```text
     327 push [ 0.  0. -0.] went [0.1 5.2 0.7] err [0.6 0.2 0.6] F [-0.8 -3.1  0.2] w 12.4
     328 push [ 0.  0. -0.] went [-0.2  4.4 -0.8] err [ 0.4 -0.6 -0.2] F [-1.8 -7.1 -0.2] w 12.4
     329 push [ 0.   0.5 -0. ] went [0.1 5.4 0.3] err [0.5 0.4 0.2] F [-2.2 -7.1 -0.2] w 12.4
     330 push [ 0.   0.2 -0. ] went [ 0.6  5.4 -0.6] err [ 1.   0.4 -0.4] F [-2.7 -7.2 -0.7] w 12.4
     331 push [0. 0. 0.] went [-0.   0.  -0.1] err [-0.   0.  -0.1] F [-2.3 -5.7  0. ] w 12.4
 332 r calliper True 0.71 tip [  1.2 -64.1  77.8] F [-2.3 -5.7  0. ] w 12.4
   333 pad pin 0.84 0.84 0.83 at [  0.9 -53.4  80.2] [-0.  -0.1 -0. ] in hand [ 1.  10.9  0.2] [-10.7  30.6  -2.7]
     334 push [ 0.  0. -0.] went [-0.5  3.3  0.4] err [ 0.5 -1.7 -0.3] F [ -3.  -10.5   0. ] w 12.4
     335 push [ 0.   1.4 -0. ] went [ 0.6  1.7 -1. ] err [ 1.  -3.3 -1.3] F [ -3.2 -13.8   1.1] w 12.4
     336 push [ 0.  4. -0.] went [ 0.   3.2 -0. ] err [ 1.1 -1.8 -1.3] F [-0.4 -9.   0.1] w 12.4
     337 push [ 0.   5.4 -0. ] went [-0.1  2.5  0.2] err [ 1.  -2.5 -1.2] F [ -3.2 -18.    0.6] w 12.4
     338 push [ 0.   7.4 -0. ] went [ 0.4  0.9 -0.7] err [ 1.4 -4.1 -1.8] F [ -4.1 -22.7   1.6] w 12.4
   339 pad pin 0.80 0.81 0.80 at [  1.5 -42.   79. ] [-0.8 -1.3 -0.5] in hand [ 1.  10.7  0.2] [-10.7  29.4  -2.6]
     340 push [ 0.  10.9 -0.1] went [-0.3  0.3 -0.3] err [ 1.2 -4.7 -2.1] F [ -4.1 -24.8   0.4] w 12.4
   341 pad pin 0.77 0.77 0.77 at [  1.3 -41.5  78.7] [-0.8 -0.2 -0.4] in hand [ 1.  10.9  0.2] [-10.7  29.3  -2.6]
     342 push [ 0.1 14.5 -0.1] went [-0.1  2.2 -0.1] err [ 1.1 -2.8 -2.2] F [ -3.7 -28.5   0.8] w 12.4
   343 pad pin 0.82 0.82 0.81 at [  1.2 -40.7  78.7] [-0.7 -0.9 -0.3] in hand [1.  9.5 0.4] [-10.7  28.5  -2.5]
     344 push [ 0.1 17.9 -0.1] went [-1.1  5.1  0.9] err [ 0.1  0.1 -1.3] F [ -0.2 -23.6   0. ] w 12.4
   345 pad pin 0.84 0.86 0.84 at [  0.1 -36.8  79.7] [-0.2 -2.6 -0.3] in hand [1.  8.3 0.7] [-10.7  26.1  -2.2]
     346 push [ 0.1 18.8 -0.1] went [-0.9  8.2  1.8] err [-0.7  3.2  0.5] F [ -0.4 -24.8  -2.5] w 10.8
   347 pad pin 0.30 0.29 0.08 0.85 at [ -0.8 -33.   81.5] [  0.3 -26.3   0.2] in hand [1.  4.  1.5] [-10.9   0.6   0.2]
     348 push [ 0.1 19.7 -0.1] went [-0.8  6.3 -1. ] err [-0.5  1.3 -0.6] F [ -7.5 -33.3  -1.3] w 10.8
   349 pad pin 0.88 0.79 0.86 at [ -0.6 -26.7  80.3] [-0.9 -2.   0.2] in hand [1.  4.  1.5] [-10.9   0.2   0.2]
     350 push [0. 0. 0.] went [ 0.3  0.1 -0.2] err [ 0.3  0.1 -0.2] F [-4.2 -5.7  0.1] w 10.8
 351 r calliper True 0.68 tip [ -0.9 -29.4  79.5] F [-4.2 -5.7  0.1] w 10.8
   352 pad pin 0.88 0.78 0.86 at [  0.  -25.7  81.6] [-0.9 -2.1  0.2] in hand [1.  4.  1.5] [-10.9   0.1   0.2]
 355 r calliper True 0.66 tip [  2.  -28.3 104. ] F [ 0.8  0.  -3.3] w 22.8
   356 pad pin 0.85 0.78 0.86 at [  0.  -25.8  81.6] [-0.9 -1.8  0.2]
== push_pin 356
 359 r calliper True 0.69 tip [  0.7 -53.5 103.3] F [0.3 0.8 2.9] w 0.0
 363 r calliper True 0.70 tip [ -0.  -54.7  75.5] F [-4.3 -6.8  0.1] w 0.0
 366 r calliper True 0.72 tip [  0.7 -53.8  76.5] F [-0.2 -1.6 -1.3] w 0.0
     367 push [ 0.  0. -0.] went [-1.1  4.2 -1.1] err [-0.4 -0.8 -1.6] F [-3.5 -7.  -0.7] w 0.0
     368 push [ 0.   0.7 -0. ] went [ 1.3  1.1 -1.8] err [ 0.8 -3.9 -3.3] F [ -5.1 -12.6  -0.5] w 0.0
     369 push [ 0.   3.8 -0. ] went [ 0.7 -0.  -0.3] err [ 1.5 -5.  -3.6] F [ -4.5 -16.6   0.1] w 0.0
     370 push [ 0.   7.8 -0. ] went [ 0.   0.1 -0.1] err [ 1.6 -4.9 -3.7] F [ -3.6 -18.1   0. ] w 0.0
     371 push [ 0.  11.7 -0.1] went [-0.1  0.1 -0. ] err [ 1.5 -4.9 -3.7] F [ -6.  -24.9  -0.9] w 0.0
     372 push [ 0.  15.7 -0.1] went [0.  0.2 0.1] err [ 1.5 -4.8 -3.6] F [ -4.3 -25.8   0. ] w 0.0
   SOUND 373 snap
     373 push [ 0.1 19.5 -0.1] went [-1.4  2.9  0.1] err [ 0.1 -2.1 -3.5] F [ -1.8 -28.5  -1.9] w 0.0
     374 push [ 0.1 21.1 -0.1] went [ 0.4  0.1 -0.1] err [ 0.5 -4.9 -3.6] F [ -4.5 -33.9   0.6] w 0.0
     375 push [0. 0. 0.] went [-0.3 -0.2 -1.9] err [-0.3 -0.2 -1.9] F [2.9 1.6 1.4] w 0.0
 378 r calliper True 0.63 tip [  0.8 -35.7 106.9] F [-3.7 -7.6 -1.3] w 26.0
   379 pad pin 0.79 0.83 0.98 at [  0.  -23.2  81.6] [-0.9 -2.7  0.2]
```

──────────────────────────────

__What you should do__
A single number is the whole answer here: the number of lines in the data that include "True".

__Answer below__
7